Die innerlijke vrijheid uitte zich zowel in zijn creatieve manier om met de oude iconografische canons om te gaan, in het gebruik van de meest ongebruikelijke materialen, in een heel persoonlijke kleurenkeuze, in een hoogst eigen werkwijze. Hij hield er niet van dat mensen stonden toe te kijken wanneer hij werkte. Alleen zijn eigen geestelijke vader mocht aanwezig zijn en dan vroeg hij hem meestal om wat voor te lezen uit de Kerkvaders terwijl hij schilderde… Innerlijk gebed, soberheid, concentratie en toewijding waren voor hem wezenlijke elementen in het leven van een ikonenschilder.

De laatste jaren van zijn leven had Grégoire Krug veel te lijden onder talrijke ziektes, een medebroeder (P. Barsanuphe, de huidige overste van de skite) moest voortdurend voor hem zorgen, en hij verliet haast nooit meer zijn cel. Hij hernam en verbeterde vaak steeds dezelfde ikonen terwijl talloze bestellingen bleven liggen. De opbrengst van zijn ikonen had hem trouwens nooit geïnteresseerd. Hij schonk zijn ikonen liever weg aan de werklieden van de skite, of zelfs aan de slager, hoewel hij zelf nooit vlees at. Hij ondertekende ook nooit zijn eigen ikonen: ze waren immers onmiddellijk herkenbaar, al zijn er wel eens schilders geweest die zijn stijl wilden nabootsen.

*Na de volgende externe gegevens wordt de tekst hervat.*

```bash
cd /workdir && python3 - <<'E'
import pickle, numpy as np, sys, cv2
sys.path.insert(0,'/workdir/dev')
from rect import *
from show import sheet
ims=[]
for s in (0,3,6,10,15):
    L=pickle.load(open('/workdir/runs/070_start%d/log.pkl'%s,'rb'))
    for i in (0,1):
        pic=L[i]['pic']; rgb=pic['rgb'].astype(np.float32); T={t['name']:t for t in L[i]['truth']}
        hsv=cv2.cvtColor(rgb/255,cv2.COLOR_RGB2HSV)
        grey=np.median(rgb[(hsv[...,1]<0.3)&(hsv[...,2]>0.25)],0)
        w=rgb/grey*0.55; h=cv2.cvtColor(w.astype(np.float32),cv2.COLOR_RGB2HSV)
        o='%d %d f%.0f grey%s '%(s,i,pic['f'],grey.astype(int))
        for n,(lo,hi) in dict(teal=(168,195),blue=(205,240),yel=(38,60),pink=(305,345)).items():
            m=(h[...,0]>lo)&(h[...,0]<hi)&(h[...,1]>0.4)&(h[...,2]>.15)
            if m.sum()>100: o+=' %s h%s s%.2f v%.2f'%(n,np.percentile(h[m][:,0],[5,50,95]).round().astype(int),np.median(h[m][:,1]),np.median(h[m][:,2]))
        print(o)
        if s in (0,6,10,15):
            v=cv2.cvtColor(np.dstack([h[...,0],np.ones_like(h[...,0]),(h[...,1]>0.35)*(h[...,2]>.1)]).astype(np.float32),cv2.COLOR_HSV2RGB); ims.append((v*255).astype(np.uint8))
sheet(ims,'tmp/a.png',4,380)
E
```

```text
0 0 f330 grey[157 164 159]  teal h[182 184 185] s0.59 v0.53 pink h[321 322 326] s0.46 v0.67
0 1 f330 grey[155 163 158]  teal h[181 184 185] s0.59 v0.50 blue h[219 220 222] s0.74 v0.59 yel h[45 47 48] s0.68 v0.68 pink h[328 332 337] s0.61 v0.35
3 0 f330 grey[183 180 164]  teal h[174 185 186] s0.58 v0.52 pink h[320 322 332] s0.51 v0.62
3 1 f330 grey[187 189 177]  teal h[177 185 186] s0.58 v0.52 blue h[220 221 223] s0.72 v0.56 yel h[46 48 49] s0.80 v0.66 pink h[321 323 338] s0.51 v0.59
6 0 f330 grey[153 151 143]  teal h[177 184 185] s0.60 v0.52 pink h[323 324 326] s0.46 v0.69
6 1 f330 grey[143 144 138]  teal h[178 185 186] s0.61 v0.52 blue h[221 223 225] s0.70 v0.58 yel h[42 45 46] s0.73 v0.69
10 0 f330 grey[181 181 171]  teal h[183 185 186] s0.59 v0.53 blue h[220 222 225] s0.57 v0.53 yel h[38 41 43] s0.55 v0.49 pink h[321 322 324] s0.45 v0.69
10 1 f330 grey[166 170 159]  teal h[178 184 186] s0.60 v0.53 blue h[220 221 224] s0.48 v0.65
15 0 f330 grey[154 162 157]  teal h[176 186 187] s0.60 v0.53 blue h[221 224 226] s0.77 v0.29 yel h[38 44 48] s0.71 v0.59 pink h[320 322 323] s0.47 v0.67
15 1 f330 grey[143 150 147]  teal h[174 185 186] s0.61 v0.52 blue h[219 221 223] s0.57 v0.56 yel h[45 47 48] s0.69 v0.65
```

In zijn laatste levensjaar ging zijn zicht erg achteruit en werd het hem hoe langer hoe moeilijker om te schilderen. Op een vroege zomerdag, 12 juni 1969, 21 jaar nadat hij in de skite als monnik was aangekomen, is hij in stilte naar de Heer teruggekeerd. Hij ligt begraven vlak bij het kerkje van de skite du Saint-Esprit in Mesnil-Saint-Denis.

Bibliografie:

Higoumène Barsanuphe, Icônes et Fresques du Père Grégoire, Marcénat, 1999 (teksten in het Frans, Engels en Russisch, prachtig geïllustreerd); Un peintre d’icônes: le Père Grégoire Krug. Textes réunis par Jean-Claude Marcadé, Parijs, 2001 (een interessante bundel studies over het werk van Krug, met getuigenissen van tijdgenoten, o.a. van Catherine Aslanoff); L’iconographie de l’église des Trois Saints Hiérarques et l’oeuvre de Léonide A. Ouspensky et du moine Grégoire Krug. Paris, 2001 (eveneens met prachtige illustraties); Emilie van Taack, Grégoire Krug, moine et iconographe, in: Messager de l’Eglise orthodoxe russe, N° 16-17, 2009, pp. 22-43.